“Camille. It’s a pleasure. A real pleasure,” he murmured in his monotone drawl. “All the way down in Wind Gap. Thought you had a moratorium on anything south of Illinois.”
“Just working, actually.”
“Work.” He smiled. It was the closest to a question as I would get. My mother reappeared, her hair now pulled up in a pale blue bow, Wendy Darling all grown up. She pressed a chilled glass of fizzing amaretto into my hand, patted my shoulder twice, and sat away from me, next to Alan.
“Those little girls, Ann Nash and Natalie Keene,” I prompted. “I’m covering it for my paper.”
“Oh, Camille.” My mother hushed me, looking away. When my mother is piqued, she has a peculiar tell: She pulls at her eyelashes. Sometimes they come out. During some particularly difficult years when I was a child, she had no lashes at all, and her eyes were a constant gluey pink, vulnerable as a lab rabbit’s. In winter time, they leaked streaks of tears whenever she went outdoors. Which wasn’t often.
“It’s my assignment.”
“Goodness, what an assignment,” she said, her fingers hovering near her eyes. She scratched the skin just below and put her hand in her lap. “Aren’t those parents having a difficult enough time without you coming here to copy it all down and spread it to the world? ‘Wind Gap Murders Its Children’!—is that what you want people to think?”
“A little girl has been killed, and another is missing. It’s my job to let people know, yes.”
“I knew those children, Camille. I’m having a very hard time, as you can imagine. Dead little girls. Who would do that?”
I took a slug of my drink.
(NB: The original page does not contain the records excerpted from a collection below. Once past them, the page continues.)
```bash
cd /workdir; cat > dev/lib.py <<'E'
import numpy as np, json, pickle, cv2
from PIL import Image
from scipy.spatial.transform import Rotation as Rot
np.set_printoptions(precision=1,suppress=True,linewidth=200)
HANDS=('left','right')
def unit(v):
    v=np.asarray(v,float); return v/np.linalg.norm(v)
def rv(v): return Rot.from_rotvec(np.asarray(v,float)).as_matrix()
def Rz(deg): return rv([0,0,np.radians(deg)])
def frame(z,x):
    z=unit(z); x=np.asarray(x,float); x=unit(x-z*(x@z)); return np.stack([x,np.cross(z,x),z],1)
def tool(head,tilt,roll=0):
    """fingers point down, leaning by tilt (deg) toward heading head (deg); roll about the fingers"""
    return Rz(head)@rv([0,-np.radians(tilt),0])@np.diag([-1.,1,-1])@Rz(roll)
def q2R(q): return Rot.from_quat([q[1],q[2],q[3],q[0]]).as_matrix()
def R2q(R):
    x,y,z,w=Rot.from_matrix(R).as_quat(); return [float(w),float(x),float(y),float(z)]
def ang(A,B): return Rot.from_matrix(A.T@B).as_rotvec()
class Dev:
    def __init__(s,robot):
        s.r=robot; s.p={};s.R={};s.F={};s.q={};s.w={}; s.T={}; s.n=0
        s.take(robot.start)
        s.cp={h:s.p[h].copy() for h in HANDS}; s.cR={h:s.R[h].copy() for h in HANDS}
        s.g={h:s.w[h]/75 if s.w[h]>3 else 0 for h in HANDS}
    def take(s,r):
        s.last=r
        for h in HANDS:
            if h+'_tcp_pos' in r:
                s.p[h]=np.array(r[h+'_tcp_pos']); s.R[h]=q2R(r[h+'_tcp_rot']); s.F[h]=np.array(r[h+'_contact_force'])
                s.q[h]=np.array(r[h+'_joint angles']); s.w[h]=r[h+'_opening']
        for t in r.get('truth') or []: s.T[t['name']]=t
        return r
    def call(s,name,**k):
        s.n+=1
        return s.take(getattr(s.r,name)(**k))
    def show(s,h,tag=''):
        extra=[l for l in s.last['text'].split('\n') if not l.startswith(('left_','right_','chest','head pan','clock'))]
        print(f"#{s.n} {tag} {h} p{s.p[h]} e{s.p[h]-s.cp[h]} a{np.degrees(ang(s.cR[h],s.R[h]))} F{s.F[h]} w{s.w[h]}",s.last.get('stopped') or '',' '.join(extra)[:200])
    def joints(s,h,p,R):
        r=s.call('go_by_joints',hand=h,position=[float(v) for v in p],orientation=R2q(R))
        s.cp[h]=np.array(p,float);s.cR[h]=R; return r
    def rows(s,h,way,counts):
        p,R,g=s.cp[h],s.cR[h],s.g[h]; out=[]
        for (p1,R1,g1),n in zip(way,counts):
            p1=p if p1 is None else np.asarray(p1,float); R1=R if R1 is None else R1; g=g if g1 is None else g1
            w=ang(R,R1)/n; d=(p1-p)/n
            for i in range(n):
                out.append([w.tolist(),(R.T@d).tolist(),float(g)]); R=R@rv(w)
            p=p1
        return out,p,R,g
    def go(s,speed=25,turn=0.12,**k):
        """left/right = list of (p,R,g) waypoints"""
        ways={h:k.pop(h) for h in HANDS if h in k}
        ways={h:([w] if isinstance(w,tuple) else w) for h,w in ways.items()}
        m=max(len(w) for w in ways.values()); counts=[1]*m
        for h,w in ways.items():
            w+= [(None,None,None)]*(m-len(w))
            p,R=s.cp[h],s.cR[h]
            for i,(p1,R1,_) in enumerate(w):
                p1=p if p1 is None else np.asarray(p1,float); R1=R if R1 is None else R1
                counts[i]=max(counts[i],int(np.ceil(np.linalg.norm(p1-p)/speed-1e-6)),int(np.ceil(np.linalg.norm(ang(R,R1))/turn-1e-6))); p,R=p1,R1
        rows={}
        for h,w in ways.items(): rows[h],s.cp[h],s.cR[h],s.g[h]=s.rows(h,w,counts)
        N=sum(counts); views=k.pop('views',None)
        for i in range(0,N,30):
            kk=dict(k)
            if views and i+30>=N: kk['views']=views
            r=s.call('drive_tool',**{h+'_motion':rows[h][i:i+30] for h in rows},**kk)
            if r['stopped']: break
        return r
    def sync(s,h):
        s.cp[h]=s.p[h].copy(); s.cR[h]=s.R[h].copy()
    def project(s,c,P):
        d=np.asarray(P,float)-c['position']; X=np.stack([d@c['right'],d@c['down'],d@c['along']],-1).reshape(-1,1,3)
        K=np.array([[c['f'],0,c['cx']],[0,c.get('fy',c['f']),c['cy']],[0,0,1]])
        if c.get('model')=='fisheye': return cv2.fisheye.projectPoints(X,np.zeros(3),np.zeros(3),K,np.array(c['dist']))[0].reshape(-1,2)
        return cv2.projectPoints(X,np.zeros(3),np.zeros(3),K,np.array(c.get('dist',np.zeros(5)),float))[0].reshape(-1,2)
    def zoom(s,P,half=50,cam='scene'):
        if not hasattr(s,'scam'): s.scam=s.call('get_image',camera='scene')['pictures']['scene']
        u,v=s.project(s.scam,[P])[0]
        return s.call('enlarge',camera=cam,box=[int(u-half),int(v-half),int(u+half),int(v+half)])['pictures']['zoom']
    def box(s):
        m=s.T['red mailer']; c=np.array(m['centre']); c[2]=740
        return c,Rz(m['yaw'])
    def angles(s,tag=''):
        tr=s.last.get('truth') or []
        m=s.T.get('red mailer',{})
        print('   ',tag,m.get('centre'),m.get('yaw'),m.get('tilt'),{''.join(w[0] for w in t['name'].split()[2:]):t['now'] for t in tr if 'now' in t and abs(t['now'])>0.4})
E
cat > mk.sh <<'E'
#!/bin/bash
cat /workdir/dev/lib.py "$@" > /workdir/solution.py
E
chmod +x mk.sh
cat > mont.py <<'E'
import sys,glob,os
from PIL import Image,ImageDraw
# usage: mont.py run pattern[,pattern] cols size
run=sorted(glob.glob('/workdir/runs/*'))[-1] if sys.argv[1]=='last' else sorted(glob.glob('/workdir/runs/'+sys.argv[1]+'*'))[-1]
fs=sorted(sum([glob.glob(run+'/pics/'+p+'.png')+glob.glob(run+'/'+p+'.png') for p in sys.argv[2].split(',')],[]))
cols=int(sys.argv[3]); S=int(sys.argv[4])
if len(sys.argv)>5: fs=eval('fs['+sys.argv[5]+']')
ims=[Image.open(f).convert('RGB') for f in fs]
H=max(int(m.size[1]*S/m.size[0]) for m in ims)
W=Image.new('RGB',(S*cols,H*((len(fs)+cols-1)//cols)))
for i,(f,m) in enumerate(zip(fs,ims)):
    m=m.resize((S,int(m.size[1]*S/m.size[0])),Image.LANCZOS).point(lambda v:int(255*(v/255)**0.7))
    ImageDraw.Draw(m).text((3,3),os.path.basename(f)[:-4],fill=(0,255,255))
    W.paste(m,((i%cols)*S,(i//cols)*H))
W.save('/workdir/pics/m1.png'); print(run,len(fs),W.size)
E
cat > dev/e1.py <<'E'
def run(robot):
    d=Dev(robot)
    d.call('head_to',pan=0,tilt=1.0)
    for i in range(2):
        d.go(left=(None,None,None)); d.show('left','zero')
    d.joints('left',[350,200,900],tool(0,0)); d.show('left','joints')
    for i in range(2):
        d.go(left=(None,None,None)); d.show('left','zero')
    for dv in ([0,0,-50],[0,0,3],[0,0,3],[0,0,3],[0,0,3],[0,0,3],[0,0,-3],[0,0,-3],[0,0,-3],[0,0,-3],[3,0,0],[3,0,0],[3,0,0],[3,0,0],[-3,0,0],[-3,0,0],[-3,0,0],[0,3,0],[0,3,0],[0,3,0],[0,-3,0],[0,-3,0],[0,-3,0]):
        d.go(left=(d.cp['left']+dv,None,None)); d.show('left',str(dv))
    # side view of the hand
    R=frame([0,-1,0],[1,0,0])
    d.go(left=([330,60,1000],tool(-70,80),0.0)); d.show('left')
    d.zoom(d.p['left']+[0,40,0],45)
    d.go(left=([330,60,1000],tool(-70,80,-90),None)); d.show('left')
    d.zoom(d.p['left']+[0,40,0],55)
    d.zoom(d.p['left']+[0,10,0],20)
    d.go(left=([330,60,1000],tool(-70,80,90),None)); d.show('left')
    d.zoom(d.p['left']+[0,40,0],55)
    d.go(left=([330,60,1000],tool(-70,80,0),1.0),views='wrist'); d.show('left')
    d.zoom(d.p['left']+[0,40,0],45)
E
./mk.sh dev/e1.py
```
Granules of sugar stuck to my tongue. I was not ready to speak with my mother. My skin hummed.
“I won’t stay long. Truly.”
Alan refolded the cuffs of his sweater, smoothed his hand down the crease of his shorts. His contribution to our conversations generally came in the form of adjustments: a collar tucked in, a leg recrossed.
“I just can’t have that kind of talk around me,” my mother said. “About hurt children. Just don’t tell me what you’re doing, don’t talk about anything you know. I’ll pretend you’re here for summer break.” She traced the braided wicker of Alan’s chair with her fingertip.
“How’s Amma?” I asked to change the subject.
“Amma?” My mother looked alarmed, as if she suddenly remembered she’d left her child somewhere. “She’s fine, she’s upstairs asleep. Why do you ask?”
I knew from the footsteps I heard scampering up and down the second floor—from the playroom to the sewing room to the hall window that gave the best spying vantage of the back porch—that Amma was certainly not asleep, but I didn’t begrudge her avoiding me.
“Just being polite, Momma. We do that up north, too.” I smiled to show I was teasing her, but she buried her face into her drink. Came back up pink and resolute.
“Stay as long as you want, Camille, really,” she said. “But you will have to be kind to your sister. Those girls were her schoolmates.”
“I look forward to getting to know her,” I mumbled. “I’m very sorry for her loss.” The last words I couldn’t resist, but my mother didn’t notice their bitter spin.
“I’ll give you the bedroom next to the sitting room. Your old bedroom. It has a tub. I’ll buy fresh fruit and some toothpaste. And steaks. Do you eat steak?”
Four hours of threadbare sleep, like lying in a bathtub with your ears half submerged. Shooting up in bed every twenty minutes, my heart pounding so hard I wondered if it was the beating that woke me. I dreamt I was packing for a trip, then realized I’d laid out all the wrong clothes, sweaters for a summer vacation. I dreamt I’d filed the wrong story for Curry before I left: Instead of the item on miserable Tammy Davis and her four locked-up children, we’d run a puff piece about skin care.
I dreamt my mother was slicing an apple onto thick cuts of meat and feeding it to me, slowly and sweetly, because I was dying.
Just after 5 a.m. I finally threw off the covers. I washed Ann’s name off my arm, but somehow, between dressing, brushing my hair, and dabbing on some lipstick, I’d written Natalie Keene in its place. I decided to leave it for luck. Outside, the sun was just rising but my car handle was already hot. My face felt numb from lack of sleep and I stretched my eyes and mouth wide, like a B-movie scream queen. The search party was set to reconvene at 6 a.m. for continued work in the woods; I wanted to catch a quote from Vickery before the day began. Staking out the police station seemed a good bet.